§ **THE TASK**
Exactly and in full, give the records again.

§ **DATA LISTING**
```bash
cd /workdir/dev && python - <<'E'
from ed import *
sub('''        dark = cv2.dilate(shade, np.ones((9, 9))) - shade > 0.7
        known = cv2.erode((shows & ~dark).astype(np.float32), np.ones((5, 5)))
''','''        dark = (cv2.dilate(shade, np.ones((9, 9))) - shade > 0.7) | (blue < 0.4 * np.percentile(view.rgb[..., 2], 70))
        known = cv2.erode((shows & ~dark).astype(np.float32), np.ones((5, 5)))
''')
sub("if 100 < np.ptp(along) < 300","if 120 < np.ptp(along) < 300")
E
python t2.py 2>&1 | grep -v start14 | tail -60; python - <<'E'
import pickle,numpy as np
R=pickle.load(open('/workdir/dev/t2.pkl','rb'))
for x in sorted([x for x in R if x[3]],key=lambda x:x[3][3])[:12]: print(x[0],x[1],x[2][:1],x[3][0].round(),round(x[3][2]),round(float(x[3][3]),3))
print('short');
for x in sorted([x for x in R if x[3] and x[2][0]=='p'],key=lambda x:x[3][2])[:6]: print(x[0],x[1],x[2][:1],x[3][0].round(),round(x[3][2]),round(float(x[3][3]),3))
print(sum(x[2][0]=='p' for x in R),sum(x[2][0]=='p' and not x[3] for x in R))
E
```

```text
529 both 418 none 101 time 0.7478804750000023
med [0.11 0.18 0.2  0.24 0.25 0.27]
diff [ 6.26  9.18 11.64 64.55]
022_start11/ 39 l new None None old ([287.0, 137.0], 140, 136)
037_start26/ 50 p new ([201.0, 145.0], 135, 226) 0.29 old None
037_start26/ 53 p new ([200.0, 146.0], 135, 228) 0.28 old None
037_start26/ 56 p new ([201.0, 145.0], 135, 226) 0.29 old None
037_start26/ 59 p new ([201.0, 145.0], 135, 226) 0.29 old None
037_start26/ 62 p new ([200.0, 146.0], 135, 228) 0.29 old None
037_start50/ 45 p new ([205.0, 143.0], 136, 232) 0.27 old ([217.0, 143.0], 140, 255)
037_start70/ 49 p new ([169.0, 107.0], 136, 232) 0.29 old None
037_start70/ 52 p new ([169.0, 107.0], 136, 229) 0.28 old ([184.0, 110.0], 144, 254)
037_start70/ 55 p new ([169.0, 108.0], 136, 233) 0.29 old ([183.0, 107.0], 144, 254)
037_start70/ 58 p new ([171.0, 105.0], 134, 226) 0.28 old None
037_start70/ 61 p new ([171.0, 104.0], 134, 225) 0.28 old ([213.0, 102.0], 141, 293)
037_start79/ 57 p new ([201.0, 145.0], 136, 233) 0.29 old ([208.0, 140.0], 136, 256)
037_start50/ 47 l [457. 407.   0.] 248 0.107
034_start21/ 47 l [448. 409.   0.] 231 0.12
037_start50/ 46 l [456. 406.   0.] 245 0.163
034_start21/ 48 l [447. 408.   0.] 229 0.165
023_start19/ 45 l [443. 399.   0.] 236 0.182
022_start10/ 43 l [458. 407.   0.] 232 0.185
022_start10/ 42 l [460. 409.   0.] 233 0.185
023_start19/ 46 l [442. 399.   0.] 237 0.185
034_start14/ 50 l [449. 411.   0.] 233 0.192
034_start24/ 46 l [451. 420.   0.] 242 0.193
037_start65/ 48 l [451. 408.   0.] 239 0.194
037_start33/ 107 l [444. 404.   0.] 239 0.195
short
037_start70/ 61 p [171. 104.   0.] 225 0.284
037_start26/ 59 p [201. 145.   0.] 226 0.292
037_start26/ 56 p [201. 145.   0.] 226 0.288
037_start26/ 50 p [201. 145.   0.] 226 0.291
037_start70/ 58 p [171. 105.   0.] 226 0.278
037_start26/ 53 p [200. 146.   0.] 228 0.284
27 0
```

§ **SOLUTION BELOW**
```bash
cd /workdir/dev && python - <<'E'
from ed import *
sub('''        dark = cv2.dilate(shade, np.ones((9, 9))) - shade > 0.7
        known = cv2.erode((shows & ~dark).astype(np.float32), np.ones((5, 5)))
''','''        dark = (cv2.dilate(shade, np.ones((9, 9))) - shade > 0.7) | (blue < 0.4 * np.percentile(view.rgb[..., 2], 70))
        known = cv2.erode((shows & ~dark).astype(np.float32), np.ones((5, 5)))
''')
sub("if 100 < np.ptp(along) < 300","if 120 < np.ptp(along) < 300")
E
python t2.py 2>&1 | grep -v start14 | tail -60; python - <<'E'
import pickle,numpy as np
R=pickle.load(open('/workdir/dev/t2.pkl','rb'))
for x in sorted([x for x in R if x[3]],key=lambda x:x[3][3])[:12]: print(x[0],x[1],x[2][:1],x[3][0].round(),round(x[3][2]),round(float(x[3][3]),3))
print('short');
for x in sorted([x for x in R if x[3] and x[2][0]=='p'],key=lambda x:x[3][2])[:6]: print(x[0],x[1],x[2][:1],x[3][0].round(),round(x[3][2]),round(float(x[3][3]),3))
print(sum(x[2][0]=='p' for x in R),sum(x[2][0]=='p' and not x[3] for x in R))
E
```

```text
529 both 418 none 101 time 0.7478804750000023
med [0.11 0.18 0.2  0.24 0.25 0.27]
diff [ 6.26  9.18 11.64 64.55]
022_start11/ 39 l new None None old ([287.0, 137.0], 140, 136)
037_start26/ 50 p new ([201.0, 145.0], 135, 226) 0.29 old None
037_start26/ 53 p new ([200.0, 146.0], 135, 228) 0.28 old None
037_start26/ 56 p new ([201.0, 145.0], 135, 226) 0.29 old None
037_start26/ 59 p new ([201.0, 145.0], 135, 226) 0.29 old None
037_start26/ 62 p new ([200.0, 146.0], 135, 228) 0.29 old None
037_start50/ 45 p new ([205.0, 143.0], 136, 232) 0.27 old ([217.0, 143.0], 140, 255)
037_start70/ 49 p new ([169.0, 107.0], 136, 232) 0.29 old None
037_start70/ 52 p new ([169.0, 107.0], 136, 229) 0.28 old ([184.0, 110.0], 144, 254)
037_start70/ 55 p new ([169.0, 108.0], 136, 233) 0.29 old ([183.0, 107.0], 144, 254)
037_start70/ 58 p new ([171.0, 105.0], 134, 226) 0.28 old None
037_start70/ 61 p new ([171.0, 104.0], 134, 225) 0.28 old ([213.0, 102.0], 141, 293)
037_start79/ 57 p new ([201.0, 145.0], 136, 233) 0.29 old ([208.0, 140.0], 136, 256)
037_start50/ 47 l [457. 407.   0.] 248 0.107
034_start21/ 47 l [448. 409.   0.] 231 0.12
037_start50/ 46 l [456. 406.   0.] 245 0.163
034_start21/ 48 l [447. 408.   0.] 229 0.165
023_start19/ 45 l [443. 399.   0.] 236 0.182
022_start10/ 43 l [458. 407.   0.] 232 0.185
022_start10/ 42 l [460. 409.   0.] 233 0.185
023_start19/ 46 l [442. 399.   0.] 237 0.185
034_start14/ 50 l [449. 411.   0.] 233 0.192
034_start24/ 46 l [451. 420.   0.] 242 0.193
037_start65/ 48 l [451. 408.   0.] 239 0.194
037_start33/ 107 l [444. 404.   0.] 239 0.195
short
037_start70/ 61 p [171. 104.   0.] 225 0.284
037_start26/ 59 p [201. 145.   0.] 226 0.292
037_start26/ 56 p [201. 145.   0.] 226 0.288
037_start26/ 50 p [201. 145.   0.] 226 0.291
037_start70/ 58 p [171. 105.   0.] 226 0.278
037_start26/ 53 p [200. 146.   0.] 228 0.284
27 0
```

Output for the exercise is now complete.